Un altro aspetto che colpisce è il modo in cui il gioco gestisce la propria curva di apprendimento. I primi minigiochi fungono da introduzione ai meccanismi fondamentali, mentre le sfide successive richiedono una precisione crescente e una migliore capacità di interiorizzare il tempo musicale. Questo non significa che l’esperienza sia priva di difetti, seppur minimi. Il livello di sfida inizialmente più contenuto, una scelta che rende il gioco più accogliente nei confronti dei nuovi arrivati, potrebbe essere percepito come fin troppo soft. Allo stesso modo, il sistema di valutazione delle performance non sempre comunica con assoluta chiarezza dove sia stato commesso l’errore, rendendo talvolta meno immediato capire come migliorare il proprio punteggio nelle prove più impegnative.
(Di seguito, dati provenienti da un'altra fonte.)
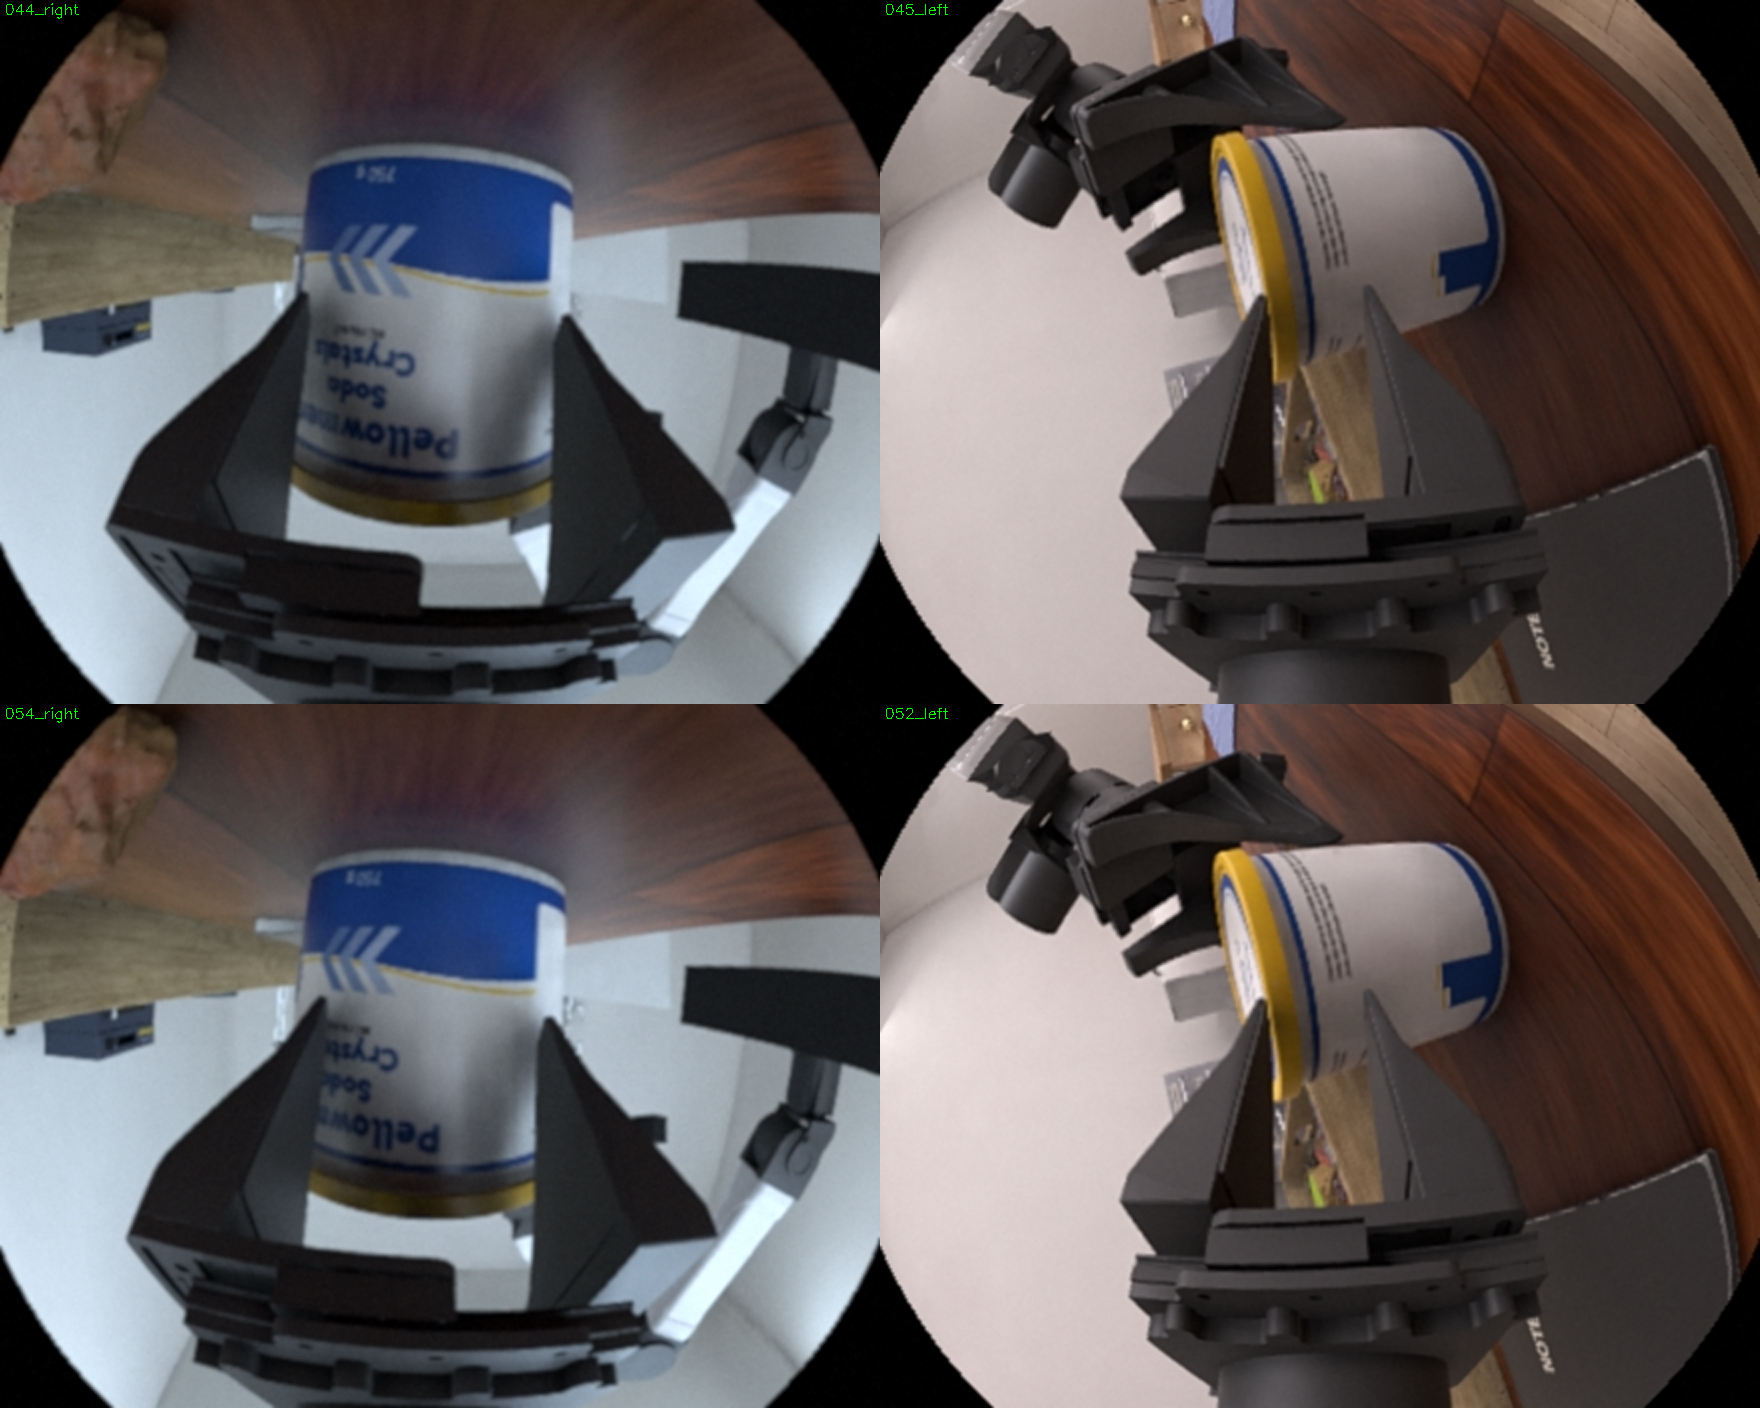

Sul piano tecnico, Rhythm Paradise Groove convince soprattutto per la pulizia dell’esecuzione. Lo stile grafico essenziale consente al gioco di mantenere una presentazione estremamente fluida, con caricamenti rapidi e animazioni sempre leggibili, elementi fondamentali in un titolo che basa gran parte della propria riuscita sulla precisione del tempismo. In un mercato dove molti rhythm game puntano su licenze musicali prestigiose o su un’impostazione fortemente competitiva, Nintendo continua invece a seguire una strada tutta sua. Rhythm Paradise Groove preferisce costruire un universo originale in cui musica, animazioni e gameplay nascono insieme e si sostengono a vicenda. È una filosofia che richiede grande cura progettuale e che ancora oggi riesce a conferire alla serie una personalità immediatamente riconoscibile.
La recensione
Rhythm Paradise Groove raccoglie l'eredità della serie con grande rispetto, ampliandone la formula attraverso nuovi contenuti e alcune interessanti novità, senza perdere quell'identità che l'ha resa un piccolo cult tra gli appassionati dei rhythm game. Per chi ha amato i capitoli precedenti rappresenta un ritorno fedele allo spirito originale, mentre per i nuovi giocatori è probabilmente il punto d'ingresso ideale: immediato, accessibile e capace di insegnare gradualmente il proprio linguaggio. Un titolo ricco di creatività, umorismo e personalità, che conferma ancora una volta l'abilità di Nintendo nel trasformare idee semplici in esperienze sorprendenti.